In his A General Map of the Middle British Colonies in America (1755), Evans expanded his reach to include Pennsylvania, Virginia, Maryland, and part of New England. He published this map in his book Geographical Essays (formally, Geographical, Historical, Philosophical and Mechanical Essays Containing an Analysis of a General Map of the Middle British Colonies in America, and the Country of the Confederate Indians, with a General Map of the Middle British Colonies in America), also published in 1755 by Franklin and David Hall, as the first part of an unfinished work. Still cited, this work was recently noted by Marco Platania in an article in the electronic review Cromohs.[2] The work was heavily criticised by the New York Mercury.[1]

British colonial observer Thomas Pownall, secretary to Governor Danvers Osborne of New York, stayed in the colonies after Osborne's death in 1753 to study conditions, hoping to gain another position. He had met Benjamin Franklin and helped finance publication of the map by Evans, as both men considered it critical during the French and Indian War. The British were having to confront French forces in the interior of the colonies. Evans' map was highly regarded and used by General Edward Braddock during the war; Pownall received most of the public acclaim for it at the time.[4]

Evans died in New York in June 1756. His body was returned to Philadelphia, where he was buried in the noted Christ Church Burial Ground, now listed on the National Register of Historic Places.

Family

Evans's wife had died in 1754. He entrusted care of their daughter Amelia (Philadelphia, 1744-Hythe, Southampton, 1835) to his brother John, who had followed him to the colony. John Evans died in 1759, and Amelia was brought up by Deborah and Benjamin Franklin. At eighteen she traveled to London for a period. Later she lived in Tunis, where she worked as a tutor to the three daughters of the British consul, James Traill and his wife.[2]

There Amelia Evans met and married in 1770 a captain of the Irish Merchant marine, David Barry.

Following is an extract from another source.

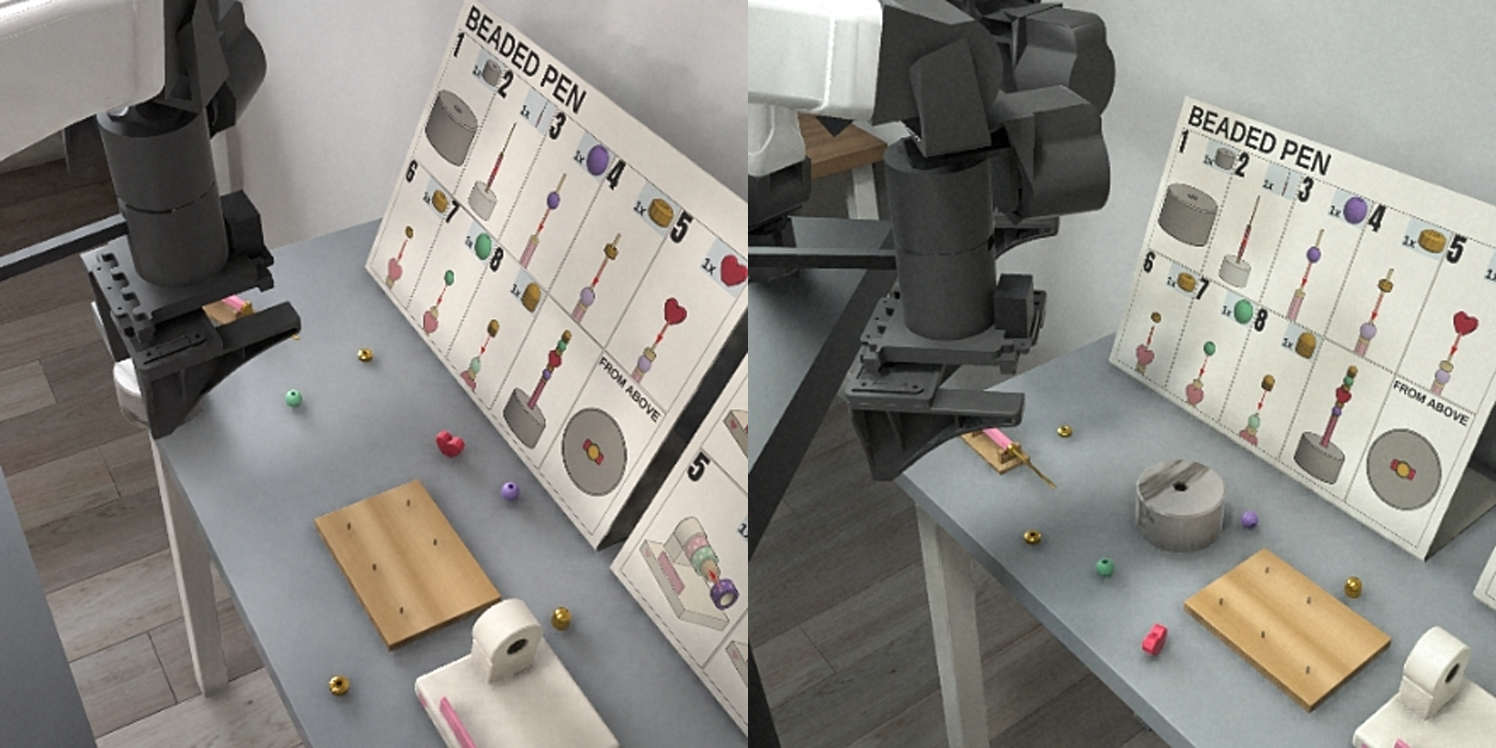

He was particularly experienced in the areas of Bordeaux and the Médoc, from where he shipped wines to Ireland. They had five children together, among them their daughter Anna Africana Barry, who married a Swiss merchant in Livorno named Rodolfo Schintz. After Evans died in Pisa, he was buried in the Old English Cemetery, Livorno in 1781.

The widow Amelia Evans Barry anonymously published a novel, Memoirs of Maria, a Persian Slave (1790), financed by subscription. She was known to have had some earlier works, also anonymous, but most have not been found.[2] The painter and engraver Alfredo Müller (1869-1939), and his brother Rodolfo (1876-1947), a cycling champion, are among her descendants. They were Swiss, born in Herisau, canton de l'Appenzell des Rhodes Extérieures. Afredo later acquired French citizenship.[5]

Publications

A Map of Pensilvania, New-Jersey, New-York, and the Three Delaware Counties, Lewis Evans, 1749
  • Evans, Lewis, Brief Account of Pennsylvania, 1753.
  • Evans, Lewis, Geographical, Historical, Political, Philosophical, and Mechanical Essays, Philadelphia, 1755 & London, 1756.
  • Gipson, Lawrence Henry, Lewis Evans, Philadelphia, 1939. (Biography.)
gollark: How ubiquitous.
gollark: Well, I *am* omnipresent and inevitable.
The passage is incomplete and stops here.